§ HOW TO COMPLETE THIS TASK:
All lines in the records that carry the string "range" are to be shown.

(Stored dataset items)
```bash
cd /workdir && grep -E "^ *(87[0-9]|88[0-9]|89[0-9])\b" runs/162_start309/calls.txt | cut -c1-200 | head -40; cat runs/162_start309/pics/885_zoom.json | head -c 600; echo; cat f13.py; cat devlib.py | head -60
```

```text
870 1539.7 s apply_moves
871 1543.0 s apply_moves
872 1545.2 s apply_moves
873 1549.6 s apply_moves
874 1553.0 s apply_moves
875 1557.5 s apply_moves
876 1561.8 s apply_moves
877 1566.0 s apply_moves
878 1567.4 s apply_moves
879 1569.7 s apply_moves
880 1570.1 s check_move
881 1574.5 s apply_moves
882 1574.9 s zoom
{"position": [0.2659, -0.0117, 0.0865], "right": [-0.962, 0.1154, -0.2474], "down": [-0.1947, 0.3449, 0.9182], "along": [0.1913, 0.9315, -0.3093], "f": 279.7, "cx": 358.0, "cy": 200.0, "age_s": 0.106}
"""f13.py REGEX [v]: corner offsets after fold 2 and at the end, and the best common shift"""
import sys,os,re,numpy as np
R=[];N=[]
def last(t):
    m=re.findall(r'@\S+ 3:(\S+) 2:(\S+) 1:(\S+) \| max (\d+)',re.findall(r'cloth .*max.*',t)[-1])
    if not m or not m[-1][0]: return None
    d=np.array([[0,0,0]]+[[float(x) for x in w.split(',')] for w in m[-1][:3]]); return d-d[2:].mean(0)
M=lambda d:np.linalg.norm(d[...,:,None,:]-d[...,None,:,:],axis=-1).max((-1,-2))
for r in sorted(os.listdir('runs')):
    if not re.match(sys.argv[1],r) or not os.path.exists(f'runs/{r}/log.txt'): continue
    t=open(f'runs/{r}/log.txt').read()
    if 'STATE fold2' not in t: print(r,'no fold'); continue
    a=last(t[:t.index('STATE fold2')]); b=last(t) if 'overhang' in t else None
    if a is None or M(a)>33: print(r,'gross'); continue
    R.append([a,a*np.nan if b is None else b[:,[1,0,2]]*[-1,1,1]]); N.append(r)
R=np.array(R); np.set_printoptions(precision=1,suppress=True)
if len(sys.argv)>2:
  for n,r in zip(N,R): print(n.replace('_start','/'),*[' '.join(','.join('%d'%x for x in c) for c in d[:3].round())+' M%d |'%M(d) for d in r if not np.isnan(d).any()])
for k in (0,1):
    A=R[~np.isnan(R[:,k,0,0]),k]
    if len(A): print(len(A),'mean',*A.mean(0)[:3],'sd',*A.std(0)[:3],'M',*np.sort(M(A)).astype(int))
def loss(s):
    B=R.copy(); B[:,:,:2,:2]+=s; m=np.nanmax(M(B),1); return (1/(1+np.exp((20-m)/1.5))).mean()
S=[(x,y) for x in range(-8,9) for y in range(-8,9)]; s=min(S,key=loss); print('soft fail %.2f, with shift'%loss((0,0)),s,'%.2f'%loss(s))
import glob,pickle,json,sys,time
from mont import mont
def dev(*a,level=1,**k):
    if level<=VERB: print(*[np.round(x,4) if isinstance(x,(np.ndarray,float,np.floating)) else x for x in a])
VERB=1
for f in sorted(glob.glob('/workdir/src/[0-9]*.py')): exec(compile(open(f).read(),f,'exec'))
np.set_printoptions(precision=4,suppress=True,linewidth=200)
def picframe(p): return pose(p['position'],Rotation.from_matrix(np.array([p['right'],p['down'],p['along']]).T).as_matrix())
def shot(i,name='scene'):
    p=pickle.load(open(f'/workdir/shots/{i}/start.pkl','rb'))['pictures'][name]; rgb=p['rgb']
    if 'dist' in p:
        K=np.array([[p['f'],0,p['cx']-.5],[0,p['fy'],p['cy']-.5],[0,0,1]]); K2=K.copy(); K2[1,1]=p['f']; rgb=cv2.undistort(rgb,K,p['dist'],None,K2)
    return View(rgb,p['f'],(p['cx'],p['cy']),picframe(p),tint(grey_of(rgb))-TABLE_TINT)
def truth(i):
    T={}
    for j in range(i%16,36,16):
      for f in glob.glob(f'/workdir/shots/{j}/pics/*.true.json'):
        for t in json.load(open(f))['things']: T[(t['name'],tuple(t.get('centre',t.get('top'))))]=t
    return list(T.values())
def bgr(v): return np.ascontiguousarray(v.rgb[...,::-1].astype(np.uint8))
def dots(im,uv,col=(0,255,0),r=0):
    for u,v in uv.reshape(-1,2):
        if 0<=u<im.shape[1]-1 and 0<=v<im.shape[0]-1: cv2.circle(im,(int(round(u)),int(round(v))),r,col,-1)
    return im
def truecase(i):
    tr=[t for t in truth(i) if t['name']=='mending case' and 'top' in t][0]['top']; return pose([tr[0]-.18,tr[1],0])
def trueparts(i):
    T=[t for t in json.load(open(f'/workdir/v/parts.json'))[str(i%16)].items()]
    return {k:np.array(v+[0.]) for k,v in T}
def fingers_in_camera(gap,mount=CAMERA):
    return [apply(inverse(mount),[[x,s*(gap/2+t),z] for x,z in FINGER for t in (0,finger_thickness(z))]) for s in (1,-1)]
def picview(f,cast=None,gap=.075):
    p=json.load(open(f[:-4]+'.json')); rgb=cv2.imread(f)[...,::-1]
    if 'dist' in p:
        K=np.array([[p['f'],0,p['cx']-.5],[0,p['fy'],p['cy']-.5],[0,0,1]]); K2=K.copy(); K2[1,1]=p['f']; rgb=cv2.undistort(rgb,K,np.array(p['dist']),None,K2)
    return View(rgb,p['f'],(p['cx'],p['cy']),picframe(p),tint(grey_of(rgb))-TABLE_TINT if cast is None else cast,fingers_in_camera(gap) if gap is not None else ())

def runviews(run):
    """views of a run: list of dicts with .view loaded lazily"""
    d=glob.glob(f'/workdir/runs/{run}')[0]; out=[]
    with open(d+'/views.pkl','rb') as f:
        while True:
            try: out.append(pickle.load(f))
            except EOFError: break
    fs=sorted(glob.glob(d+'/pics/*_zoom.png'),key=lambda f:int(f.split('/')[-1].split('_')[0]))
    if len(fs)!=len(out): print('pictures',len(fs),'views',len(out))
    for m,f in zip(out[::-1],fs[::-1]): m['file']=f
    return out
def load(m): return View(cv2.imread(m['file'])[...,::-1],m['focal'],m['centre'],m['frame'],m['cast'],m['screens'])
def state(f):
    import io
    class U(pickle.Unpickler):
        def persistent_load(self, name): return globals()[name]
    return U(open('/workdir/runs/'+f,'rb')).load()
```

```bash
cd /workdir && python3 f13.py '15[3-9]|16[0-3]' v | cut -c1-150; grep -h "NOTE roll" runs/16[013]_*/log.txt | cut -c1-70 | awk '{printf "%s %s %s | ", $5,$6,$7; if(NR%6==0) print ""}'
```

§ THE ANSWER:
S=[(x,y) for x in range(-8,9) for y in range(-8,9)]; s=min(S,key=loss); print('soft fail %.2f, with shift'%loss((0,0)),s,'%.2f'%loss(s))
    for j in range(i%16,36,16):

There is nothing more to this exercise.